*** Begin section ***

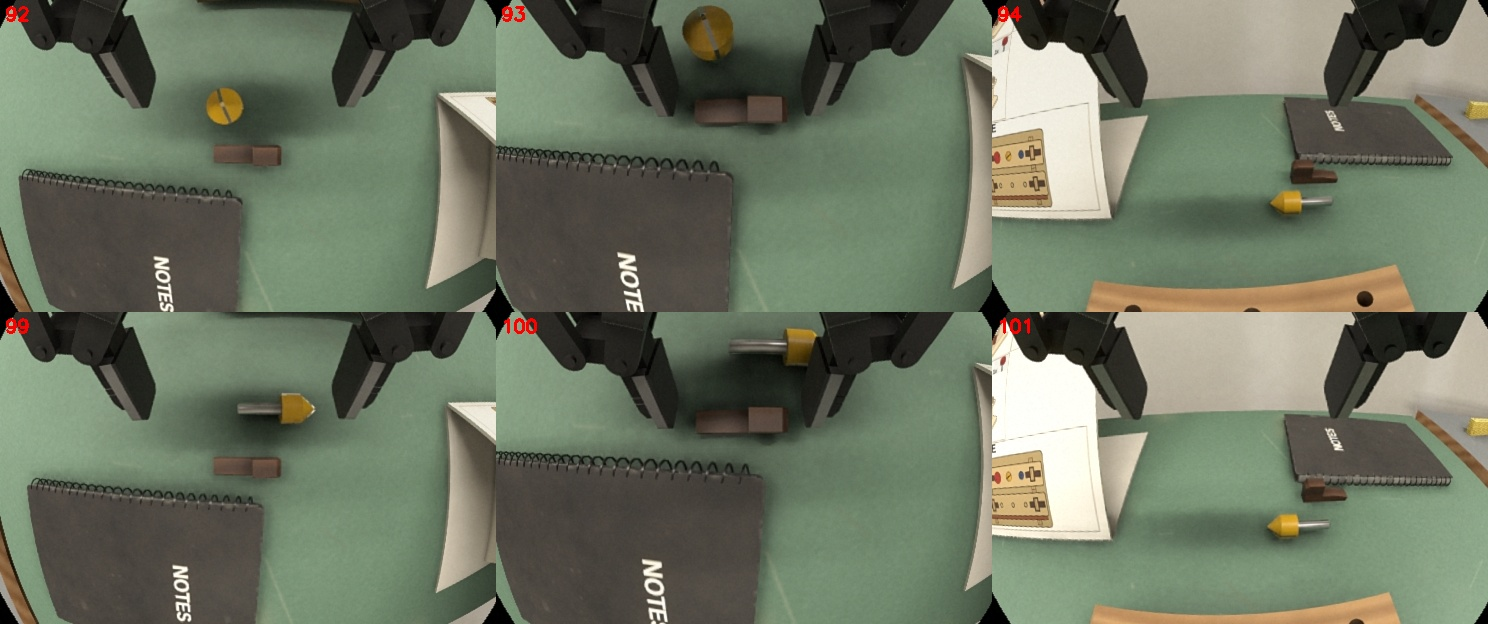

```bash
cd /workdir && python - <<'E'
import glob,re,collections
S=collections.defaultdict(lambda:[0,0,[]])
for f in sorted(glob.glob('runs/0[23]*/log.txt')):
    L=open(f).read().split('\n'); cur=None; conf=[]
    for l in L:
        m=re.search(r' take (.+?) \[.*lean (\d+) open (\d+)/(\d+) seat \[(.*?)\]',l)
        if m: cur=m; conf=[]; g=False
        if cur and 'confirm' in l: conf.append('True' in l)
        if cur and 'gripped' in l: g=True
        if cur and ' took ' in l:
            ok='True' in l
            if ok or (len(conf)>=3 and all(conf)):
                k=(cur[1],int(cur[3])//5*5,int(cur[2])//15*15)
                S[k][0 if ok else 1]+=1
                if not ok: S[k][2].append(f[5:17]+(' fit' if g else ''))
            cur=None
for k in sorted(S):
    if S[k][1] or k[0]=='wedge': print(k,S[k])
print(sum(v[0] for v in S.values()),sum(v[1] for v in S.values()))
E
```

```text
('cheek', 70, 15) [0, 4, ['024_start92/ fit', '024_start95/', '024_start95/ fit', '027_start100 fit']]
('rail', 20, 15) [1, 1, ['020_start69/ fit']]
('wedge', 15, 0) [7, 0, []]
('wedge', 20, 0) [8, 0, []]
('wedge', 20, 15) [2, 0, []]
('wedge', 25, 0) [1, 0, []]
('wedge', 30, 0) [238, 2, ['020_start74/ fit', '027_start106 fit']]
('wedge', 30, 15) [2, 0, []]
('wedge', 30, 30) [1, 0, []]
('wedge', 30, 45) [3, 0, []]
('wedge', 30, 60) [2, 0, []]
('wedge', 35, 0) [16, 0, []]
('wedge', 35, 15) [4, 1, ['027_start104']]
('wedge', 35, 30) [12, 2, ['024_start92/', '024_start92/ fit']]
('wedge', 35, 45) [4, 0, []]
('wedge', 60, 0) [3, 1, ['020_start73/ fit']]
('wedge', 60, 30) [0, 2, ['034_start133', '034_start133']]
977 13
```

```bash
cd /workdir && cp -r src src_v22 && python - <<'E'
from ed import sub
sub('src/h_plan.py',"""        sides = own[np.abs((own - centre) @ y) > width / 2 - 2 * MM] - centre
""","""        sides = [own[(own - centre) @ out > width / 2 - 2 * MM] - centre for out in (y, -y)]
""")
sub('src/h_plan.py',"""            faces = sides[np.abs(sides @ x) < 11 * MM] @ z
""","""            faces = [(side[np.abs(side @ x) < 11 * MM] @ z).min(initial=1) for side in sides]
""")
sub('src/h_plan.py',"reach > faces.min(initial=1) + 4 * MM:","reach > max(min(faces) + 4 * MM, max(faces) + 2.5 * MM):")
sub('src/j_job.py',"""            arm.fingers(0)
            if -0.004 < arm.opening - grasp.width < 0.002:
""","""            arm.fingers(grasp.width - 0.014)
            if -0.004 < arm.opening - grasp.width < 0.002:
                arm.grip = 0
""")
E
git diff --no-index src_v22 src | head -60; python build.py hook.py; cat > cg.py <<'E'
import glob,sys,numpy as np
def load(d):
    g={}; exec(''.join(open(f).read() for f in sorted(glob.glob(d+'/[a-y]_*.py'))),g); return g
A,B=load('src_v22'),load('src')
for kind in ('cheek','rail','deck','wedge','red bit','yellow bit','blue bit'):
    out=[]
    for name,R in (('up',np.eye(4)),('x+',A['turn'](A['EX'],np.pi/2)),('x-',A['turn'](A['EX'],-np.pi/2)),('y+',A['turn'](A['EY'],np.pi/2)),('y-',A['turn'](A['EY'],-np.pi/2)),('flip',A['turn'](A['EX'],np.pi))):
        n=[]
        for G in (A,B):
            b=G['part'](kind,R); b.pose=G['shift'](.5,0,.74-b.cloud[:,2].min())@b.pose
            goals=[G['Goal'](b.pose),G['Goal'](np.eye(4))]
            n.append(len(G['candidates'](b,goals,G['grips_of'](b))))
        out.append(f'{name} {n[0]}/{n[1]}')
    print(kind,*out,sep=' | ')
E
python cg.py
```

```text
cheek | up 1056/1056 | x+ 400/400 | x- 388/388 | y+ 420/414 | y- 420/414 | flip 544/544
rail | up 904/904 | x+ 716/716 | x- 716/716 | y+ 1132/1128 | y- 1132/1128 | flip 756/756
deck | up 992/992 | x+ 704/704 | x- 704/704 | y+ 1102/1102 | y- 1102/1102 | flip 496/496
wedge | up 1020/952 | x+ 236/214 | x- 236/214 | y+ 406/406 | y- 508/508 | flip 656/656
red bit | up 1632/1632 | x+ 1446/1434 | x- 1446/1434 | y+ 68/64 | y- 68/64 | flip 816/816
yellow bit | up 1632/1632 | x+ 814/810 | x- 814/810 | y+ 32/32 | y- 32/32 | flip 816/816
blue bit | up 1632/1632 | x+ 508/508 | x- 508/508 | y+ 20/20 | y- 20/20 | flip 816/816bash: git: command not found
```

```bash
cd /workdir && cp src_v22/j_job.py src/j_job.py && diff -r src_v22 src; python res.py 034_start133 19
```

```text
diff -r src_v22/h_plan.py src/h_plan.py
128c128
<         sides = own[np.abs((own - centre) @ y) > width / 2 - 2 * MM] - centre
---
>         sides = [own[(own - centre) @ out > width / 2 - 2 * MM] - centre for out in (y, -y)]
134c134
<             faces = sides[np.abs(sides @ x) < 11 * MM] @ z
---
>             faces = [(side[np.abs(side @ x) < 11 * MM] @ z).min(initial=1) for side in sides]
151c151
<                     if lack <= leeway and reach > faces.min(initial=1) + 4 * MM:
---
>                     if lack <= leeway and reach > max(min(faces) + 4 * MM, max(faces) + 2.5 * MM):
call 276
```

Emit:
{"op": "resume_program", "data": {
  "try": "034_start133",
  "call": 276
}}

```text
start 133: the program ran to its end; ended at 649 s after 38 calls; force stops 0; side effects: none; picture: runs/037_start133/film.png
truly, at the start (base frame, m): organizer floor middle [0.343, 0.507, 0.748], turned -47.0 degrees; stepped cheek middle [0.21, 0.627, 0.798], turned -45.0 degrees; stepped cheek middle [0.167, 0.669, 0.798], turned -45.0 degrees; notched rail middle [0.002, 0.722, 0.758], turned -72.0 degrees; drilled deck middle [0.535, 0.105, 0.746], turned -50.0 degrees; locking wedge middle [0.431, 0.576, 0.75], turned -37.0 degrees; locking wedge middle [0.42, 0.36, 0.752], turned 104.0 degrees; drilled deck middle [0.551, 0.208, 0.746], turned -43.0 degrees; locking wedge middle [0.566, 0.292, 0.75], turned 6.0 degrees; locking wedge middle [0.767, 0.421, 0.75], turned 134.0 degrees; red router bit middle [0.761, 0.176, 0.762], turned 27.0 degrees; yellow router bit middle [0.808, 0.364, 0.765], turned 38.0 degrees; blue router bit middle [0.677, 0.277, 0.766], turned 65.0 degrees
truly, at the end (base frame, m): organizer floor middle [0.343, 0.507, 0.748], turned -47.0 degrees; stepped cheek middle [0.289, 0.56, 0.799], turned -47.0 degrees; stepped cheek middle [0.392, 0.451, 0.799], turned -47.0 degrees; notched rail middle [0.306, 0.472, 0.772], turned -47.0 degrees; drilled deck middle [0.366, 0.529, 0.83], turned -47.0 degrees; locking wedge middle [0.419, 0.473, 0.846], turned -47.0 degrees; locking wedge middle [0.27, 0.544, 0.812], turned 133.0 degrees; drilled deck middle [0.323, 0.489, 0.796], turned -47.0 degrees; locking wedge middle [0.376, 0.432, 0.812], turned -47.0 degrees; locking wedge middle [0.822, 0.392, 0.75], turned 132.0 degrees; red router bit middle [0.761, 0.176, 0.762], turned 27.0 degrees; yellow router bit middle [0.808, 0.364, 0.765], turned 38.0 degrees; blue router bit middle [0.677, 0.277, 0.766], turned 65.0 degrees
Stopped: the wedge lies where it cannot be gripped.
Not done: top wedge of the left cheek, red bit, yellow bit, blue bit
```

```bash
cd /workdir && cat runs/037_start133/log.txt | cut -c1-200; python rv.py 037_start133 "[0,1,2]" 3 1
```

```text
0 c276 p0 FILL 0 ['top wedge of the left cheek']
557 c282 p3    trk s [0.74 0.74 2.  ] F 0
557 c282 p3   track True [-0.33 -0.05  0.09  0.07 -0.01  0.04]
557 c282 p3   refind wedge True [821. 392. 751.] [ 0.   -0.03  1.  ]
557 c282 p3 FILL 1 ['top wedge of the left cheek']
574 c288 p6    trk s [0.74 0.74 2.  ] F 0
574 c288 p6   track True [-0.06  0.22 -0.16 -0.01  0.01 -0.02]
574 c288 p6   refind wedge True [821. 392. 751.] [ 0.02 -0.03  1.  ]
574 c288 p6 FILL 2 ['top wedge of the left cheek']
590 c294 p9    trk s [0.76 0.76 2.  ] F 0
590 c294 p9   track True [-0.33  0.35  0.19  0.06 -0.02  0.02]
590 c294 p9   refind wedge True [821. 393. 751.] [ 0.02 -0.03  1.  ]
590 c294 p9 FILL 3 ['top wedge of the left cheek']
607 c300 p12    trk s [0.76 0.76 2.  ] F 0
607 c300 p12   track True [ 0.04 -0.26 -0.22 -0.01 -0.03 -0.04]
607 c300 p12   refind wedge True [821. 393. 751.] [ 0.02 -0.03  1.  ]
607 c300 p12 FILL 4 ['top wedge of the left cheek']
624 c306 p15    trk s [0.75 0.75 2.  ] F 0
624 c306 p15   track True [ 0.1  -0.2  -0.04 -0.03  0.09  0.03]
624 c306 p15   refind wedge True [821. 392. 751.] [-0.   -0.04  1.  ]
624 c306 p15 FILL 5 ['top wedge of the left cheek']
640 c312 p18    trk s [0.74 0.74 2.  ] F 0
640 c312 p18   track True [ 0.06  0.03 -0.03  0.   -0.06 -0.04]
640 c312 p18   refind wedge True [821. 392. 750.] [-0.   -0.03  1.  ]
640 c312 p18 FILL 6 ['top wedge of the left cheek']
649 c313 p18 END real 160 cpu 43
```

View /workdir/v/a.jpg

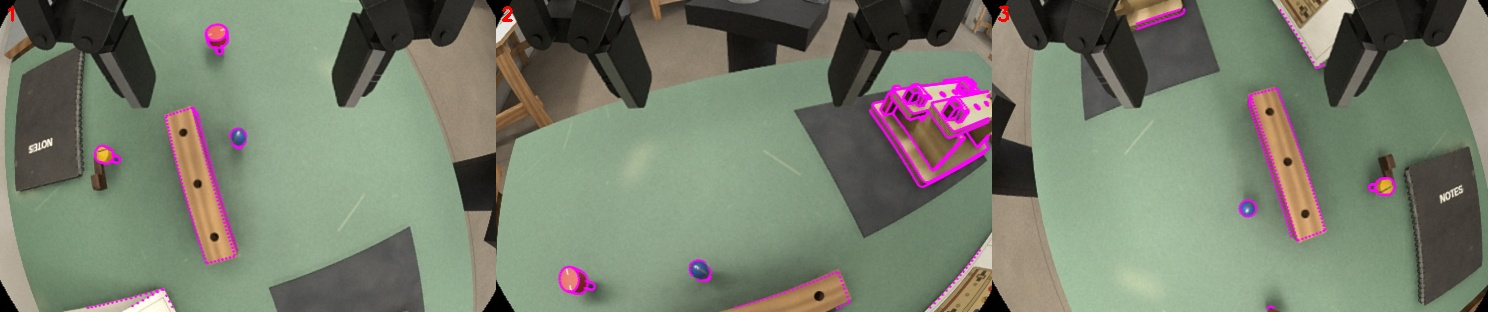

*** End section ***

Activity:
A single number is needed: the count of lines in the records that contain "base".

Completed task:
2